Another way the Commonwealth Club is building on its 100-year legacy is with the founding of INFORUM, a division of the club geared towards its younger membership. Since its launch in 2002, INFORUM has ballooned to more than 1,700 members. The topics of INFORUM events are cutting edge and the debates lively. In May, INFORUM hosted rigorous discussions on the press coverage of the Iraq war and brought Middle East experts on Israel and Palestine together to discuss the potential for conflict resolution in the region.

Sadly, much of Mecklin's article focused on the teeth of the model in one of the ad campaigns. His comments are petty at best, and hardly illuminating.

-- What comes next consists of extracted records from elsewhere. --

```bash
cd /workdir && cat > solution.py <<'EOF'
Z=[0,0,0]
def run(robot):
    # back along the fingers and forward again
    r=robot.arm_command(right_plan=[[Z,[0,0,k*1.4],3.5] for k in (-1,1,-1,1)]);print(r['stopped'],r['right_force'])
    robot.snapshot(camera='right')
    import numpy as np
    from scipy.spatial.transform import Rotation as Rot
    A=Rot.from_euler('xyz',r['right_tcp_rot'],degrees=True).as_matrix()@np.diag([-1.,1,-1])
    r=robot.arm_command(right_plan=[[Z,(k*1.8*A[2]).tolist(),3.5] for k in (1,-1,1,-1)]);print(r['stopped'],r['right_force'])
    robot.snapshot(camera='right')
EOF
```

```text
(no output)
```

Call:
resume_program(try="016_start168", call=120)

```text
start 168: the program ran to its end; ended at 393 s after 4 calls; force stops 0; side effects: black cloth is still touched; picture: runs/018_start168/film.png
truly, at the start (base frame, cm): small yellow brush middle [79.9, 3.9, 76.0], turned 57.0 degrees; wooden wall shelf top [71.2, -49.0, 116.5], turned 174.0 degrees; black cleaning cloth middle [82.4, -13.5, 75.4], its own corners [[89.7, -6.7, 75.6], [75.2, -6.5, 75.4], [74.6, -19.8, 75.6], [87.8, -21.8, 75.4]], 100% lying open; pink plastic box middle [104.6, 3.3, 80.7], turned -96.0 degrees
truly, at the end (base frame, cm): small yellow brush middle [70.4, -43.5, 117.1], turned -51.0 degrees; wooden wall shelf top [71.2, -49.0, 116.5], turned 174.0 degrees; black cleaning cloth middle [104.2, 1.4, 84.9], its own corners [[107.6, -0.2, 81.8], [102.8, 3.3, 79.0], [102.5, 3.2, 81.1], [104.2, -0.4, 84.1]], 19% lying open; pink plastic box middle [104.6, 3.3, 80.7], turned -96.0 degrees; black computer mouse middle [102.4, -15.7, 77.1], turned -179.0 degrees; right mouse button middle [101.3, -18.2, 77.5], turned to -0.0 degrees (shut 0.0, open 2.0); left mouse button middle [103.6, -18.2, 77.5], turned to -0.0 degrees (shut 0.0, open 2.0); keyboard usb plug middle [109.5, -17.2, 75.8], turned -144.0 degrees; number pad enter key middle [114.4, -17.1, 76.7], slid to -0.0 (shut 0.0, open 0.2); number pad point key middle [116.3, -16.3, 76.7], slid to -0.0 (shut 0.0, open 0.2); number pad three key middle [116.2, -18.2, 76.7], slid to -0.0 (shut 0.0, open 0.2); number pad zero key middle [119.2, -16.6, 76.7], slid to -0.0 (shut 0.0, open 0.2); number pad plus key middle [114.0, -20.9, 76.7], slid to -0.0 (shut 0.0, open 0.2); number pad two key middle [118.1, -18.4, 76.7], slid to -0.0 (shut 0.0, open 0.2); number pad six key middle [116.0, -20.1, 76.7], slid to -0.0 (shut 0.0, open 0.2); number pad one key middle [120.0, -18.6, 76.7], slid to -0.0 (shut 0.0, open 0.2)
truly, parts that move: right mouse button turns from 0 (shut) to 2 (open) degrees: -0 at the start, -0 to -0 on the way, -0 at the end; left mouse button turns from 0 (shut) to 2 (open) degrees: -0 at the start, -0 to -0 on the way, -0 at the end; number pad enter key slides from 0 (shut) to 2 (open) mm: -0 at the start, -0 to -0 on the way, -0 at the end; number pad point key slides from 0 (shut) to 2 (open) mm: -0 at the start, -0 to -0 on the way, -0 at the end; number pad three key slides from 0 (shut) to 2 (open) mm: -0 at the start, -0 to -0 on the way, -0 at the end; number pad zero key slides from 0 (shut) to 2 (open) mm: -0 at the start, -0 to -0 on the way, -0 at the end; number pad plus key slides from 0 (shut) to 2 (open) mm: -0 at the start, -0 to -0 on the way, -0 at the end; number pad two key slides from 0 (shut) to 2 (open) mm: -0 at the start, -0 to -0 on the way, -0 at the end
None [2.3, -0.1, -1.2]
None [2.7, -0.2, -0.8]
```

The Commonwealth Club, the nation's oldest and largest public affairs forum, is throwing open its doors, and engaging new generations and populations in civic life. I encourage readers to attend a Commonwealth Club event and experience this dynamic and evolving organization firsthand.

Jessica Mullens
North Waterfront

Socially Unconscious

That's what your mean writer is!:If people working menial temporary jobs are worthy of ridicule as evidenced by the tone of Jenny Pritchett's June 4 Dog Bites piece ["Life at Sublevel"], then I have some really good ideas for future stories.